USD/CHF Primed for Topside on USD Strength
Perhaps the unprecedented nature of 2020 and the Coronavirus pandemic may one day be categorized as a Black Swan event. The virus came out of nowhere and triggered a global recession as economies the world-around were forced to shut down in near-immediate fashion. Central Banks intervened to stave off economic destruction and in the months since that focus has turned towards trying to drive growth. This has created some contortion around financial markets as investors attempt to shuffle ahead of a very uncertain future.
Reflation Concerns Pressurize the Fed
Although both the Federal Reserve and the Swiss National Bank (SNB) continue to provide high levels of accommodation, the rate divergence between the two economies will likely remain a factor.
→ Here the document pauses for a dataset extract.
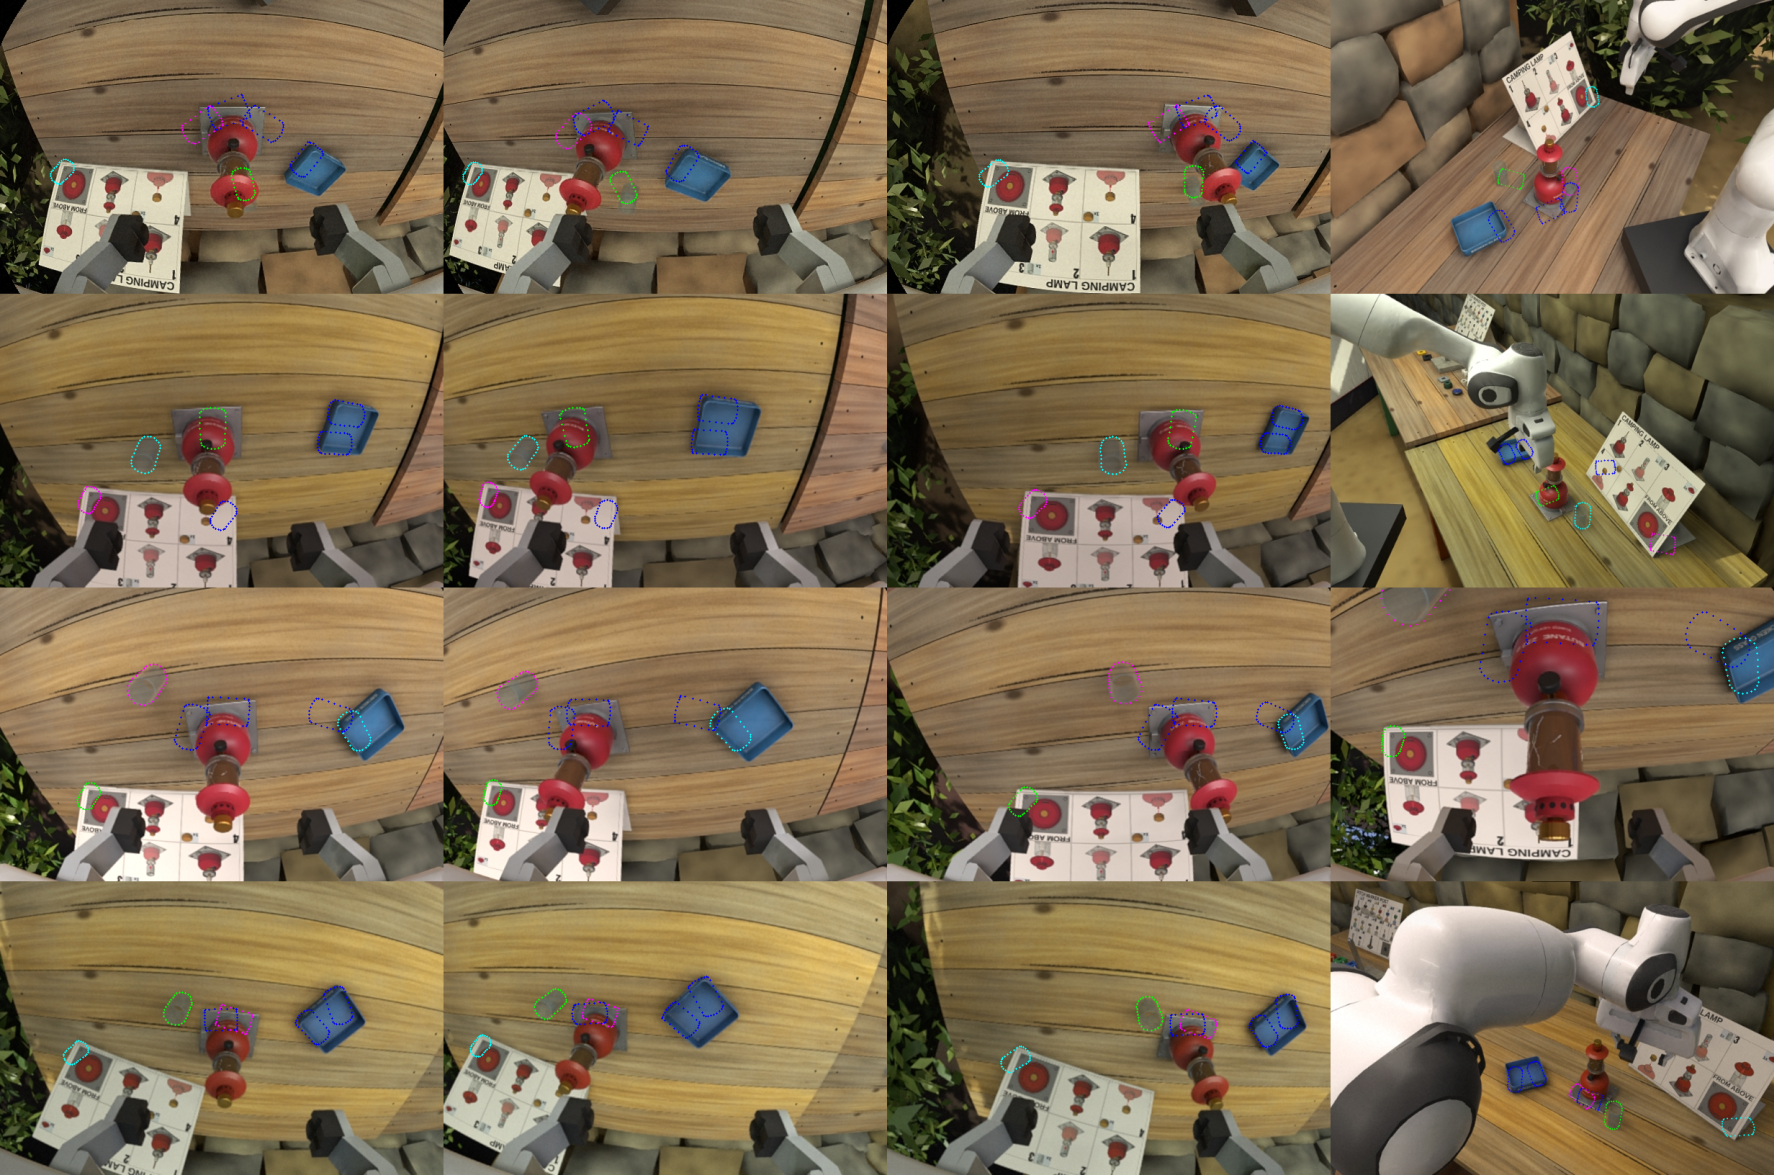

The Swiss National Bank has kept its benchmark at -0.75 basis points, whereas the Fed has continued to deny the possibility of negative rates in the US. Helping that theme along has been the continued drive-higher in yields out of the US, with investors gearing up for a possible faster return to normalcy as vaccines provide for hope on the horizon.
So, even if the Fed does not hike rates anytime soon, a disparity will exist in the rate policy between the two economies, and this can continue to support the topside of USD/CHF.
Europe Vaccination Hinders Growth
Meanwhile, Europe’s vaccine roll-out program continues to lag that of the United States, which may further hinder Switzerland’s ability to recover at a faster pace than its US counterpart. Although the SNB has halted its exceptionally dovish policy, rates are expected to remain at -0.75%, making CHF more susceptible to periods of strong risk-on, risk off swings.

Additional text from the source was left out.